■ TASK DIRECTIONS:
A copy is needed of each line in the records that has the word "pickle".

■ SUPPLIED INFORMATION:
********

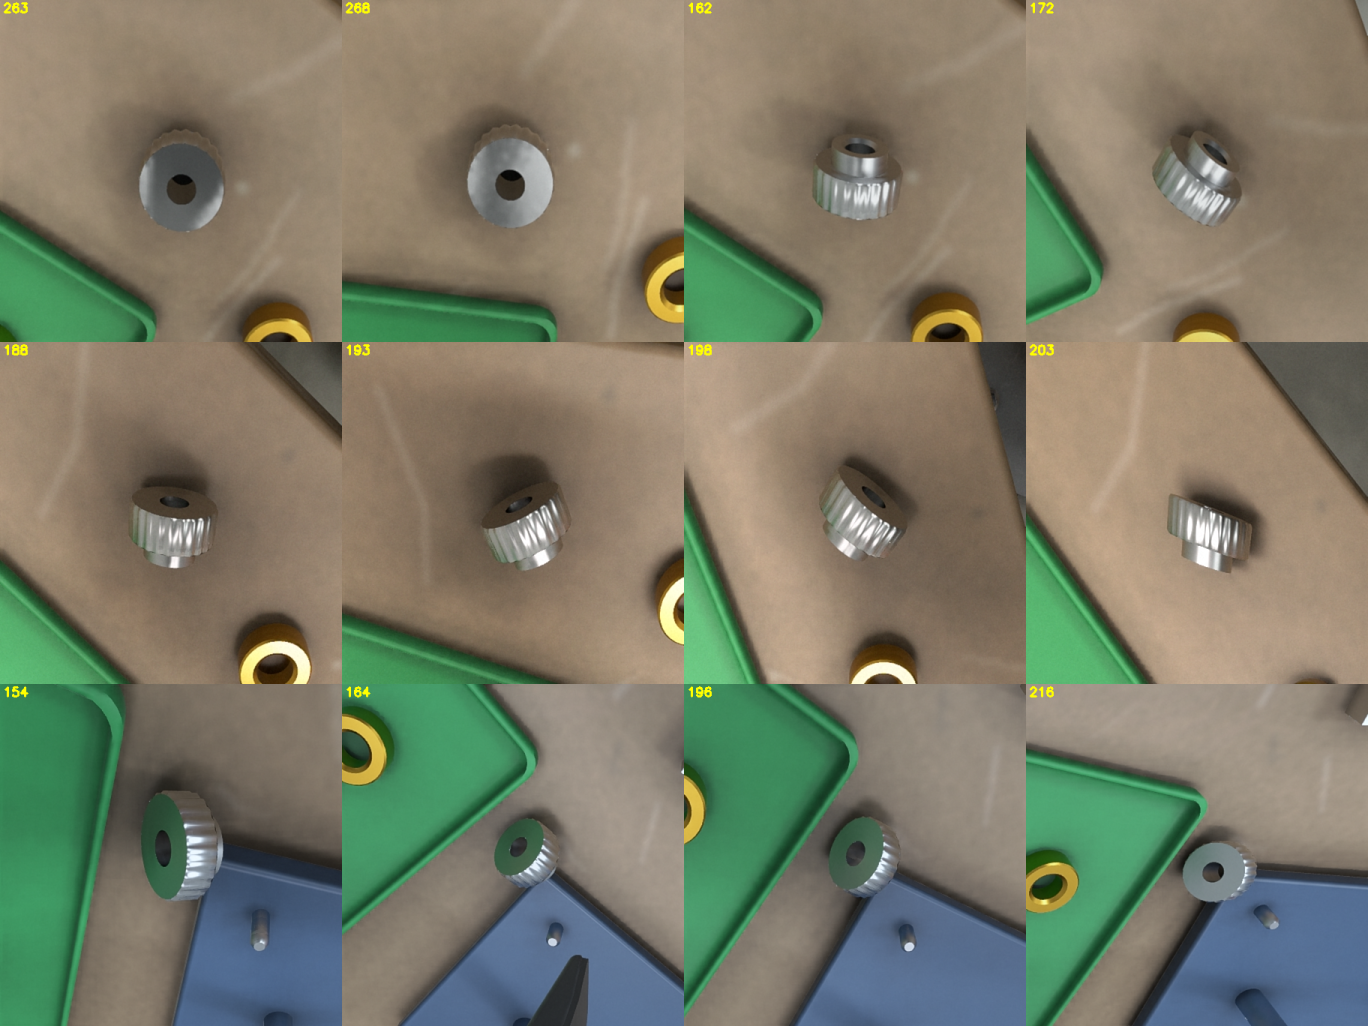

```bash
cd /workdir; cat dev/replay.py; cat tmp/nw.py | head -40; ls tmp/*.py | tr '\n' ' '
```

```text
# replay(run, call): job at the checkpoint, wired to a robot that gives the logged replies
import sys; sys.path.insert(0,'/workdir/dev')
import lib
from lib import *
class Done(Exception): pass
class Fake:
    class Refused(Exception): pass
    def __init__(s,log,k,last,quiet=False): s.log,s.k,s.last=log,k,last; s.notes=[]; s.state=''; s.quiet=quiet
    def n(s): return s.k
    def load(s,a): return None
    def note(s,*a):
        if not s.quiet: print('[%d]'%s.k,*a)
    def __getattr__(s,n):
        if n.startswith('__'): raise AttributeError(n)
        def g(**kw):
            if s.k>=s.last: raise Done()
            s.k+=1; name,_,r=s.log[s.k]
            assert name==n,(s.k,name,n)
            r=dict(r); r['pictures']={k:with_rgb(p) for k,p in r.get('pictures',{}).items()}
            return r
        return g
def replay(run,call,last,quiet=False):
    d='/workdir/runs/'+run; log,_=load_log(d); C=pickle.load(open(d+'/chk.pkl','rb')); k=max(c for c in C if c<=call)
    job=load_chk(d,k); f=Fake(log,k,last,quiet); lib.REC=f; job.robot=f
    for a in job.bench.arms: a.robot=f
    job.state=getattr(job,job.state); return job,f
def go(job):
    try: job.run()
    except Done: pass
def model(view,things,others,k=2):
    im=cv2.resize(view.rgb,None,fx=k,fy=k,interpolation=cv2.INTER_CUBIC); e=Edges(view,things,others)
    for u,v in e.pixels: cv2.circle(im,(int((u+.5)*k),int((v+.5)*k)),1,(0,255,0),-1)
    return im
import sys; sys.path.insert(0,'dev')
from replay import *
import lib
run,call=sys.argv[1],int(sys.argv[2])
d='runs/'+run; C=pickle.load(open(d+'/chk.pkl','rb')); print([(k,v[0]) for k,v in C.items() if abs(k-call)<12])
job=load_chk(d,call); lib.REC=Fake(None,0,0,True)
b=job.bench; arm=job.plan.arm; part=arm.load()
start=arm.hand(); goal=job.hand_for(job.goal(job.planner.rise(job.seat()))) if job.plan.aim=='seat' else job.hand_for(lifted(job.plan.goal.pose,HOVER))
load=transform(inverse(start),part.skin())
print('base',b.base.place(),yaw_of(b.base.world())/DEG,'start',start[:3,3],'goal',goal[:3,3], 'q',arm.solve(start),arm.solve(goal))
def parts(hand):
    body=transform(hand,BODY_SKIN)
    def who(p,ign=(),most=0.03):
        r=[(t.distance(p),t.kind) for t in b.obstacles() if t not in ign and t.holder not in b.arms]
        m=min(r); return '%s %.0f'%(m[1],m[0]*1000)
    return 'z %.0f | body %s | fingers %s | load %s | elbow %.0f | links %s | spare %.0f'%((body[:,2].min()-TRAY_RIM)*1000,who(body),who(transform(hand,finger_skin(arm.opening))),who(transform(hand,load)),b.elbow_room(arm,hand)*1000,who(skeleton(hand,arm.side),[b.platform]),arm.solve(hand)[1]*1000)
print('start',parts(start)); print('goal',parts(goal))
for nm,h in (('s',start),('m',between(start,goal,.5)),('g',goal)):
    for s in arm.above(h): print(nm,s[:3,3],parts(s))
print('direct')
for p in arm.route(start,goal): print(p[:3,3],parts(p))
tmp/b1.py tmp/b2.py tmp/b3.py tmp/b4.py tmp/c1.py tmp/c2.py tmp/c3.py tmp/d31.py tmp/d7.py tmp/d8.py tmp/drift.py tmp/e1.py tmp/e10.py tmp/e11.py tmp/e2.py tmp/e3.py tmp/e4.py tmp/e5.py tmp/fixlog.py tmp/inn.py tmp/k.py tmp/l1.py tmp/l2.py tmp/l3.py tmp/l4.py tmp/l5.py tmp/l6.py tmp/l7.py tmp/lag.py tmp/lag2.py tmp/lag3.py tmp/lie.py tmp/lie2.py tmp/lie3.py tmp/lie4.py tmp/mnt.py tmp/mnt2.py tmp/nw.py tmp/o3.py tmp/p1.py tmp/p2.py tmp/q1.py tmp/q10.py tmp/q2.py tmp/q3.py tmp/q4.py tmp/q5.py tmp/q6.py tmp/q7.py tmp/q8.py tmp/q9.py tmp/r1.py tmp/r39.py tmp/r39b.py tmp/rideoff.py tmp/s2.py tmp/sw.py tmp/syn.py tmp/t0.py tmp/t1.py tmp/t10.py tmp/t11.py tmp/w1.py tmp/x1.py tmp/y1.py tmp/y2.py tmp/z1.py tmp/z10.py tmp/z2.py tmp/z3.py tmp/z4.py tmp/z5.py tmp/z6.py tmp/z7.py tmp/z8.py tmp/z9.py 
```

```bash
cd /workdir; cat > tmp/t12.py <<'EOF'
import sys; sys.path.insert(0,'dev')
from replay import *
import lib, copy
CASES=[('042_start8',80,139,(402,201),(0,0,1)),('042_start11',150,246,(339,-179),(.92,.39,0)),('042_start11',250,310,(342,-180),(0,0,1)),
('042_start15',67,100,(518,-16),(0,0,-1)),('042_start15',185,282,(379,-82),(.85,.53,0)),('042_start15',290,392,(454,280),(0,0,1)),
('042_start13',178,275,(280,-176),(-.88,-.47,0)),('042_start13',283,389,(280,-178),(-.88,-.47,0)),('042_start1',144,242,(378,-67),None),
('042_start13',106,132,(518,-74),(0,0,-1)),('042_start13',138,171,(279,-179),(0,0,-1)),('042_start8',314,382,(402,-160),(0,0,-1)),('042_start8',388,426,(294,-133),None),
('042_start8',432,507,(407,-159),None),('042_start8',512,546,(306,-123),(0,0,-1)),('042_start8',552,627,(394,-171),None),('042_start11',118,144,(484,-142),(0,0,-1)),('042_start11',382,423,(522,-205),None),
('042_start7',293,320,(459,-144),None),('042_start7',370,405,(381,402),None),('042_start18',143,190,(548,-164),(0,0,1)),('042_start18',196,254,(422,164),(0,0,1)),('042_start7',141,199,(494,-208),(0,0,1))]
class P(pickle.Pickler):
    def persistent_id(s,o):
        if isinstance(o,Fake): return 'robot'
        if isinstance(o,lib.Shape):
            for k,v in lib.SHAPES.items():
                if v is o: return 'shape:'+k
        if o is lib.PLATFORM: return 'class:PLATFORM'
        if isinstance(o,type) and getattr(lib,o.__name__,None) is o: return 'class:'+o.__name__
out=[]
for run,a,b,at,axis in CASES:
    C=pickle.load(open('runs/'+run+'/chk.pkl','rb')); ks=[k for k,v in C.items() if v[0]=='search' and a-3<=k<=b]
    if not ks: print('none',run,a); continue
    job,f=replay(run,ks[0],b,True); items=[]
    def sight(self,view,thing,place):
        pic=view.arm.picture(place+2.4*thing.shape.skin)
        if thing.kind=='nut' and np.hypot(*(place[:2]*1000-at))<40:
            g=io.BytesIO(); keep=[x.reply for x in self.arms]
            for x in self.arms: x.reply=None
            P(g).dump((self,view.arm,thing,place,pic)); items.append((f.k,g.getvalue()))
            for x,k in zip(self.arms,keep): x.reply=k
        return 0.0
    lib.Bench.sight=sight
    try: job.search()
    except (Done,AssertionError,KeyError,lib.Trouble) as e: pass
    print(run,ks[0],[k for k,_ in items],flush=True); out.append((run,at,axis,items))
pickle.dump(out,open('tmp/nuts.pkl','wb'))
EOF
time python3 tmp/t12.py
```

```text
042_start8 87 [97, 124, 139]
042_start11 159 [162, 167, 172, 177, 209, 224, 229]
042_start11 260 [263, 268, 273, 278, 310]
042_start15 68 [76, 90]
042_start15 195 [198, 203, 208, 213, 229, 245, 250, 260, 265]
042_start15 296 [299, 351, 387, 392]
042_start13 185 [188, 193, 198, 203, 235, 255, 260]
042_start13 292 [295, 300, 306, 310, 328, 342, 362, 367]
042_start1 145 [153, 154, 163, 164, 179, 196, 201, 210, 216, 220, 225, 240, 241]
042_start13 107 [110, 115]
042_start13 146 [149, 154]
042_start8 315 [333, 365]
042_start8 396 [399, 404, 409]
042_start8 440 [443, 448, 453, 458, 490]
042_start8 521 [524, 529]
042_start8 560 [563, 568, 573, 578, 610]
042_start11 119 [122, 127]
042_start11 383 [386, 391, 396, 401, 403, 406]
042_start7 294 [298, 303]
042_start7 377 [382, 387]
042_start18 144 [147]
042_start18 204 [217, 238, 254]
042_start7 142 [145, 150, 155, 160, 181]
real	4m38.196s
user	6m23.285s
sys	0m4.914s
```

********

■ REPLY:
    d='/workdir/runs/'+run; log,_=load_log(d); C=pickle.load(open(d+'/chk.pkl','rb')); k=max(c for c in C if c<=call)
d='runs/'+run; C=pickle.load(open(d+'/chk.pkl','rb')); print([(k,v[0]) for k,v in C.items() if abs(k-call)<12])
class P(pickle.Pickler):
    C=pickle.load(open('runs/'+run+'/chk.pkl','rb')); ks=[k for k,v in C.items() if v[0]=='search' and a-3<=k<=b]
pickle.dump(out,open('tmp/nuts.pkl','wb'))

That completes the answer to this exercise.